– Он тут, в офисе.
Я встал.
– Погоди!
Кэролайн опять потянулась к телефону.
– Я сказал: никакой полиции!
– Я звоню отцу.
– А, другое дело. Он мне в нынешней ситуации очень нужен.
– Бен, можно я тебе кое-что посоветую? Как Фрэнни отреагирует на твой наезд – предсказать трудно. Поэтому лучше позвони Керту. Если ты придешь не один, а с Кертом, Фрэнни будет как шелковый.
– Ох уж этот Керт! Тебе не кажется, что он чересчур крутой – до идиотизма?
– Конечно, он слегка дубоват. Но, Бен, если есть на свете полицейский, которому ты можешь безоглядно доверять, – это Керт!
Казалось, Фрэнни нас поджидал. За несколько часов после нашей последней встречи он заметно изменился, выглядел замученным и подавленным, без следа прежнего бодрячества и агрессивности. Не знай я его, подумал бы, что все это время он проплакал, запершись в своем кабинете. Однако на самом деле он скорее всего просто продолжал пить – глушил тоску-печаль.

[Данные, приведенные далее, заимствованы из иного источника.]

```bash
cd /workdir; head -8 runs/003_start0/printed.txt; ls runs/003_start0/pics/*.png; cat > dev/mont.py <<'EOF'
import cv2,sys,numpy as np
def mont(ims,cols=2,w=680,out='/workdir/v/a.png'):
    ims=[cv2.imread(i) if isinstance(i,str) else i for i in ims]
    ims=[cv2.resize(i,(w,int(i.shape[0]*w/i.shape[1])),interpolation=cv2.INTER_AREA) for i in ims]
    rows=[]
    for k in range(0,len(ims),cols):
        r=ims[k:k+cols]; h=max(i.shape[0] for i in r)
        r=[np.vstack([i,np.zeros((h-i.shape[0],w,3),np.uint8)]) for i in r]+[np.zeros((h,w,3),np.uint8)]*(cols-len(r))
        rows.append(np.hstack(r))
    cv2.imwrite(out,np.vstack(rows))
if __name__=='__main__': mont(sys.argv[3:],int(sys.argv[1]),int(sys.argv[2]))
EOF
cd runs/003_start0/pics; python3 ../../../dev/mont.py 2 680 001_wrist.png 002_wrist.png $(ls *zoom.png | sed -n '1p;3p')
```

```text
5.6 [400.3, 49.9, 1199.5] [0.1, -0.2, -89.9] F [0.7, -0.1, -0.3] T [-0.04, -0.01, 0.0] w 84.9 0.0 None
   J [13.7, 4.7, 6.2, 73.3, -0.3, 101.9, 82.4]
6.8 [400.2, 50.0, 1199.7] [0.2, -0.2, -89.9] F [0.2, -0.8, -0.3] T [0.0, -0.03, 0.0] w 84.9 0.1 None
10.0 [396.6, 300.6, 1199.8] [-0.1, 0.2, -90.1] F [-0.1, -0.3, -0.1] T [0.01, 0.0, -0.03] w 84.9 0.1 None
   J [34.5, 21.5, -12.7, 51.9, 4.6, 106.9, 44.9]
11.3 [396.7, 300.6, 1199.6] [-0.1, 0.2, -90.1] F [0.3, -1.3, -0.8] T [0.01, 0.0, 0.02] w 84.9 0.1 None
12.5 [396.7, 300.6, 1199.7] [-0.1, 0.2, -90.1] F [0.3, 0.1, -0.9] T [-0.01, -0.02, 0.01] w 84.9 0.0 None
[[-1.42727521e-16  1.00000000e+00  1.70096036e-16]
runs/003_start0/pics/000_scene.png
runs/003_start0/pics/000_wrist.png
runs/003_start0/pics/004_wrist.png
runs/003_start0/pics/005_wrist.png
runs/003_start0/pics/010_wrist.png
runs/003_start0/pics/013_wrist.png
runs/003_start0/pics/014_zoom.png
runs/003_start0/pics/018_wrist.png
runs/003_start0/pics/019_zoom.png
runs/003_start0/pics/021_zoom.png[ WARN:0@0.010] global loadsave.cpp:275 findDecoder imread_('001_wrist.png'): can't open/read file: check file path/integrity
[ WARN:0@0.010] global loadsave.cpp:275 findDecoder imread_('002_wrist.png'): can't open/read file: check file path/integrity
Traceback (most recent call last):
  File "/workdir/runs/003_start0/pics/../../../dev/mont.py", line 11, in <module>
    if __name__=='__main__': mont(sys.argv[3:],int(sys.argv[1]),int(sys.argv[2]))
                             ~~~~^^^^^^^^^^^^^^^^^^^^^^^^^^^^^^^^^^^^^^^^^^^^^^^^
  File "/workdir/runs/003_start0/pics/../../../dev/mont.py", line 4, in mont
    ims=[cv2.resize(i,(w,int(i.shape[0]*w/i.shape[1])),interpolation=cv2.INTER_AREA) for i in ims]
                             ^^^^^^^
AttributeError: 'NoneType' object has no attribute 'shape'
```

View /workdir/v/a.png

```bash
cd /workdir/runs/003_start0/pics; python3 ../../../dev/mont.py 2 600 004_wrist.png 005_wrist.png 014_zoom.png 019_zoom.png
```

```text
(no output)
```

Когда мы возникли в дверях, Фрэнни лишь поднял на нас глаза и не двинулся с места. Мы пришли целой делегацией: Кэролайн, Джон Келли, Керт и я.
– Ага, вся шайка здесь. – Фрэнни взял стоявшую перед ним бутылку пива и сделал большой глоток. – Вы уж, ребята, меня не выдавайте. Бутылочка пива на рабочем месте – не большой грех.
Он помолчал, глядя, как мы рассаживаемся.
– Да-а, быстро вы работаете...
– Фрэнни, – спросил я не без торжественности, – ты хочешь вызвать своего адвоката?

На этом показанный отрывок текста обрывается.